LU XU, Leah Williams, Dominique Young, James Allan, Hugh Coe, Paola Massoli, Edward Fortner, Puneet Chhabra, Scott Herndon, Allison Aiken, Kyle Gorkowski, Manvendra Dubey, Zoe Fleming, Nga Lee Ng, Georgia Institute of Technology

     Abstract Number: 287
     Working Group: Carbonaceous Aerosols in the Atmosphere

Abstract
The Clean Air for London (ClearfLo) project aimed to study boundary layer pollution in the greater London area through comprehensive measurements of meteorology, gaseous and particulate composition. Two High-Resolution Time-of-Flight Aerosol Mass Spectrometers (HR-ToF-AMS) were deployed at one rural site (Detling, UK) and one urban site (North Kensington, London, UK) to perform simultaneous characterization of non-refractory submicron particles during winter 2012. The high-temporal resolution comparison between the two sites suggests that the source of sulfate is regional, but the major source of nitrate is local production. The sources of organic aerosol (OA) are more complex. In order to determine the sources of OA, we performed positive matrix factorization (PMF) analysis on the OA mass spectra and resolved multiple OA subtypes, including hydrocarbon-like OA, solid fuel OA, and oxygenated OA. These factors show different behavior between the rural and urban sites.
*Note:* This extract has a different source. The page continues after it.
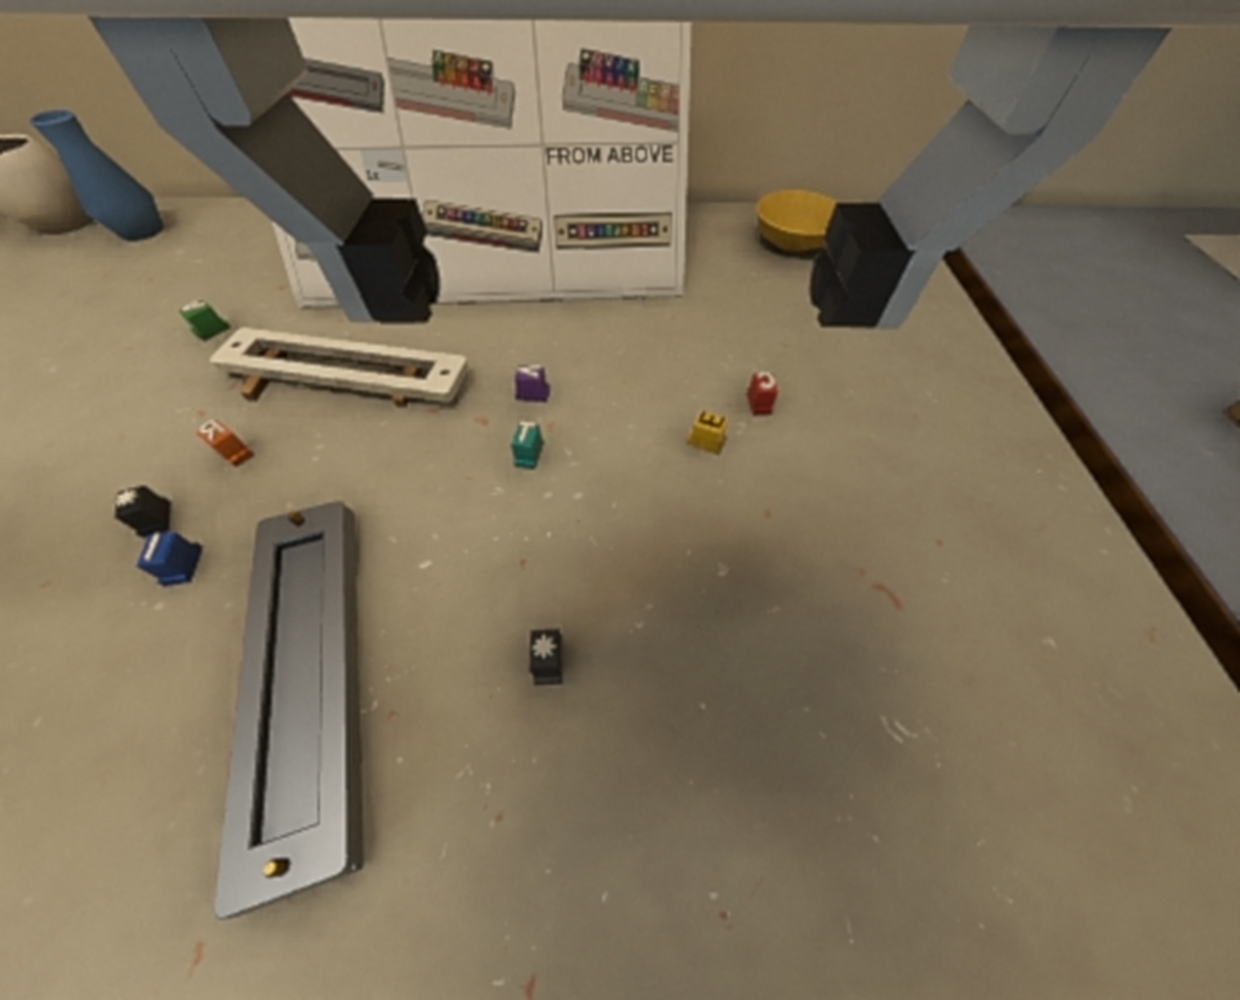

In addition to the spatial distribution of OA, the volatility of OA was also investigated by using a thermal denuder at the Detling site. An HR-ToF-AMS, a soot-particle AMS (SP-AMS), a single particle soot photometer (SP2), and a scanning mobility particle sizer (SMPS) were deployed in parallel and downstream of the thermal denuder. A large fraction of mass remains in the particle-phase even after thermal-denuding at 250°C. Our instrumentation setup allows us to directly characterize the non-volatile residual at 250°C. In addition, we investigated the relationship between the O:C ratio and OA volatility. On one hand, the O:C ratio of the thermally-denuded OA increases with heating temperature, suggesting that the O:C is inversely correlated with the OA volatility. On the other hand, the mass fraction remaining of OA after heating only shows weak correlation with the O:C of ambient OA, suggesting a lack of relationship between O:C and OA volatility. Possible explanations to these observations will be discussed.